NOTICE: This order was filed under Supreme Court Rule 23 and is not precedent except in the limited circumstances allowed under Rule 23(e)(1).
2024 IL App (3d) 230504-U
Order filed January 2, 2024 ____________________________________________________________________________
IN THE
APPELLATE COURT OF ILLINOIS
THIRD DISTRICT
THE PEOPLE OF THE STATE OF ) Appeal from the Circuit Court ILLINOIS, ) of the 12th Judicial Circuit, ) Will County, Illinois, Plaintiff-Appellee, ) ) Appeal No. 3-23-0504 v. ) Circuit No. 23-CF-1202 ) MARTAVIES SANDERS, ) Honorable ) Amy Bertani-Tomczak, Defendant-Appellant. ) Judge, Presiding. ____________________________________________________________________________
JUSTICE ALBRECHT delivered the judgment of the court. Justice Hettel concurred in the judgment. Justice McDade dissented. ____________________________________________________________________________
ORDER
¶1 Held: The circuit court’s decision to grant pretrial detention was not an abuse of discretion.
¶2 Defendant, Martavies Sanders, appeals from the Will County circuit court’s order
denying him pretrial release. For the following reasons, we affirm.
¶3 I. BACKGROUND ¶4 Defendant was indicted on July 30, 2023, with three counts of aggravated vehicular
hijacking (Class X) (720 ILCS 5/18-4(a)(1), (a)(3), (a)(4), (b) (West 2022)), four counts of
armed robbery (Class X) (id. § 18-2(a)(1), (a)(2), (b)), three counts of attempted aggravated
vehicular hijacking (Class 1) (id. § 8-4(a), (c)(2)), aggravated battery (Class 3) (id. § 12-3.05(c),
(h)), and aggravated unlawful use of a weapon (Class 4) (id. § 24-1.6(a)(1), (a)(3)(C), (d)(2)).
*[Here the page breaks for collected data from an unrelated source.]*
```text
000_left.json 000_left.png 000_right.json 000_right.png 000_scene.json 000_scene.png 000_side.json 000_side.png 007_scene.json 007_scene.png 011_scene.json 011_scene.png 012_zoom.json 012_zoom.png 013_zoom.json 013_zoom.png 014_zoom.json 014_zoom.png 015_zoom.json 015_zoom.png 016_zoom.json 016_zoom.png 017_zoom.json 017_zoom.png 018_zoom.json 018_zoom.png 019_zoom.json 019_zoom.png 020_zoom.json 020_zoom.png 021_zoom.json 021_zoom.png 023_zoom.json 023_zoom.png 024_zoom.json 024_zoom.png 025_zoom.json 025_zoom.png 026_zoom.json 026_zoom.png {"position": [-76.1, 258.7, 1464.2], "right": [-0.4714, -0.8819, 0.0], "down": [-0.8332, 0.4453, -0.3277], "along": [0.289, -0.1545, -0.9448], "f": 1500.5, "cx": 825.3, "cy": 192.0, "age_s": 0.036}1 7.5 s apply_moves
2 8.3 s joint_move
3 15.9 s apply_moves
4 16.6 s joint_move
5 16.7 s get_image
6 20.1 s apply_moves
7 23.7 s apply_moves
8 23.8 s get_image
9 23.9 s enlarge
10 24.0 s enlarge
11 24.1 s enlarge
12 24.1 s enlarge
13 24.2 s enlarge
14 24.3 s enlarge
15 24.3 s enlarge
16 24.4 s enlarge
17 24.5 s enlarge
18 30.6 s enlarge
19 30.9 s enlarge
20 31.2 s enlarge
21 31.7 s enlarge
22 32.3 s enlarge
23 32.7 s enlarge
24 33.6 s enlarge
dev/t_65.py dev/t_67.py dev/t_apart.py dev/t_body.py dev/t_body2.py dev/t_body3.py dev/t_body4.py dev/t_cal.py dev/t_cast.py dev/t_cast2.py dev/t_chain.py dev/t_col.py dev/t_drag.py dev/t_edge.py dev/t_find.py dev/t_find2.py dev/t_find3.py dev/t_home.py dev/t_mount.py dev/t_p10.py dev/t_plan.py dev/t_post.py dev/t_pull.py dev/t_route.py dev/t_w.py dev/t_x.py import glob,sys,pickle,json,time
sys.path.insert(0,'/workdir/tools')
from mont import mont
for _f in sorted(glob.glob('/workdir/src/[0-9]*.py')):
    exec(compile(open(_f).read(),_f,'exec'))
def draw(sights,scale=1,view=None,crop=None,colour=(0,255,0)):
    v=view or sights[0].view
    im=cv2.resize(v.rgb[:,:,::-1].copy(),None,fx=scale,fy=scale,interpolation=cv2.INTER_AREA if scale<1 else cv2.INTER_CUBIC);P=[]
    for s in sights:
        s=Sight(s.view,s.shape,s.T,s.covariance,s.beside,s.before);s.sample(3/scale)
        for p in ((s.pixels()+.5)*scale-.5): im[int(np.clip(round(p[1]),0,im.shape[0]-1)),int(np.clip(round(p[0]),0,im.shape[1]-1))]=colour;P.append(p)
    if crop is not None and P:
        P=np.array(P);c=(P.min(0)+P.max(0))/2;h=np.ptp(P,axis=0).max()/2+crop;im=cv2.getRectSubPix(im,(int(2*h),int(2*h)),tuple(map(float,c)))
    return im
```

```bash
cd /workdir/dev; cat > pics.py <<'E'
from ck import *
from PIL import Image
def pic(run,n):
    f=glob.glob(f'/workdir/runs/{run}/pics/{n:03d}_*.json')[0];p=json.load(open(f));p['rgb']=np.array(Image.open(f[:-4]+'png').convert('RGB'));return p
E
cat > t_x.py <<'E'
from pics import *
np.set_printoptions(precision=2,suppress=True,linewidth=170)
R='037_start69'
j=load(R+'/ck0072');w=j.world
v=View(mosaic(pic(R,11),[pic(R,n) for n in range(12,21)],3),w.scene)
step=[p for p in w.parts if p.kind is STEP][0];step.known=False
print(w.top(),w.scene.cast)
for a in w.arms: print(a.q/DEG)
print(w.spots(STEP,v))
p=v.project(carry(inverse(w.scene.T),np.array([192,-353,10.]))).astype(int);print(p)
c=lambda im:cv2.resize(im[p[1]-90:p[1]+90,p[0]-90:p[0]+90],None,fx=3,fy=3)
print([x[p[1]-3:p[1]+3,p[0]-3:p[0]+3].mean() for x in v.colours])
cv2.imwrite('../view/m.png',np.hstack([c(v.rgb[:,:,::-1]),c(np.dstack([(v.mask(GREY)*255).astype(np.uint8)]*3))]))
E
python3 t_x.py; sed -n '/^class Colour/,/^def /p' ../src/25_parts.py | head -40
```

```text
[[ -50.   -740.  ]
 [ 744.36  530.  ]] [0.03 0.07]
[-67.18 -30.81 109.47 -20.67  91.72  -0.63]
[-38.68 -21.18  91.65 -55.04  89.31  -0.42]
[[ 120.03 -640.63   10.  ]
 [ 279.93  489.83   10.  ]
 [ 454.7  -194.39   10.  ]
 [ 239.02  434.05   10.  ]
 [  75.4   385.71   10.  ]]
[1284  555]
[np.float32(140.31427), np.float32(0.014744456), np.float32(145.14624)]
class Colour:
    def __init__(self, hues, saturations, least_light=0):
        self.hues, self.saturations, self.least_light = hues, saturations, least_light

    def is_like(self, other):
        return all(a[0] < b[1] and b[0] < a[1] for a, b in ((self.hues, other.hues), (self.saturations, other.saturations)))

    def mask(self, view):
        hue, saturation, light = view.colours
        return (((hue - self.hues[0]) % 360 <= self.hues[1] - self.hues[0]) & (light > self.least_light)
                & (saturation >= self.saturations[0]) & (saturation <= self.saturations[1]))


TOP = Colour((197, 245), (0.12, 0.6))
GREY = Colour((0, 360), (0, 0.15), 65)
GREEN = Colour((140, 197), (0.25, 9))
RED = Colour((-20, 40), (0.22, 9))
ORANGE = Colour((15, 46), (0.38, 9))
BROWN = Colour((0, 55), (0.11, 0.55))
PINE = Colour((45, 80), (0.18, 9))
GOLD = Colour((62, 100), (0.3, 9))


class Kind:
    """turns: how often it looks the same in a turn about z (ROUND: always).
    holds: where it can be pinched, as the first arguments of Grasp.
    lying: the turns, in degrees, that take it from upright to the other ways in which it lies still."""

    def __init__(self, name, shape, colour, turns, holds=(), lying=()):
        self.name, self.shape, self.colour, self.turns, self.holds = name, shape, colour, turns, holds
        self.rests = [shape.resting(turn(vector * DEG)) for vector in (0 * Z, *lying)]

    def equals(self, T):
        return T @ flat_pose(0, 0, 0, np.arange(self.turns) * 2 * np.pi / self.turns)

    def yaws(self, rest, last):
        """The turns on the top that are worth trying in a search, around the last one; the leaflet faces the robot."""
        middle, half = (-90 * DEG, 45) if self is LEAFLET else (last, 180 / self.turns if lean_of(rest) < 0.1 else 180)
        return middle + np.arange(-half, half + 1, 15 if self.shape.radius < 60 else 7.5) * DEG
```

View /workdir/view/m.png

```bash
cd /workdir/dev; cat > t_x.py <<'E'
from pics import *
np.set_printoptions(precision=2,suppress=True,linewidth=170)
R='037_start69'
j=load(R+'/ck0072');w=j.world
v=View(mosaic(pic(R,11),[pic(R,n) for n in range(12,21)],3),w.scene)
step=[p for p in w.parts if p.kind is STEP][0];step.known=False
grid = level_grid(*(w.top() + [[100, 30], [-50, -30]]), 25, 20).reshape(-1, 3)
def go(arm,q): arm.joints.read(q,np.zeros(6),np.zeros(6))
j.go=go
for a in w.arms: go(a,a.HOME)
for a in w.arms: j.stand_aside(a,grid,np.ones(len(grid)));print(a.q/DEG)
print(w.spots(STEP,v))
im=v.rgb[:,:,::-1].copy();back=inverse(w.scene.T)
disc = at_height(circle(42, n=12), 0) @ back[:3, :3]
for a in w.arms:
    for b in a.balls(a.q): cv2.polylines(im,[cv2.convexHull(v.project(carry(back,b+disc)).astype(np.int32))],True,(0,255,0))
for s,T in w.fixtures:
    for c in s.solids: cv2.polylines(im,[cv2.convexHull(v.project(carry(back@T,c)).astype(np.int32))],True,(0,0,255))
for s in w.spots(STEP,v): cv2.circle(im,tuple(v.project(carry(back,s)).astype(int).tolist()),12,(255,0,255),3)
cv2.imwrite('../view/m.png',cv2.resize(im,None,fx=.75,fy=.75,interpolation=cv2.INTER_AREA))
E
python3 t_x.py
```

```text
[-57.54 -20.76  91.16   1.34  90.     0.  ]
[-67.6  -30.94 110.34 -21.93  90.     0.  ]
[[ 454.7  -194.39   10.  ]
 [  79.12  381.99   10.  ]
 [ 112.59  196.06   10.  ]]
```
Defendant’s bail was set at $1,000,000, and he remained in custody. On September 28, 2023,
defendant filed a motion for review of pretrial release conditions. The State filed a verified
petition to deny pretrial release, alleging defendant was charged with a forcible felony and that
his release posed a real and present threat to the safety of any person, persons, or the community
under section 110-6.1(a)(1.5) of the Code of Criminal Procedure of 1963 (725 ILCS 5/110-
6.1(a)(1.5) (West 2022)). The State further alleged that defendant was a flight risk.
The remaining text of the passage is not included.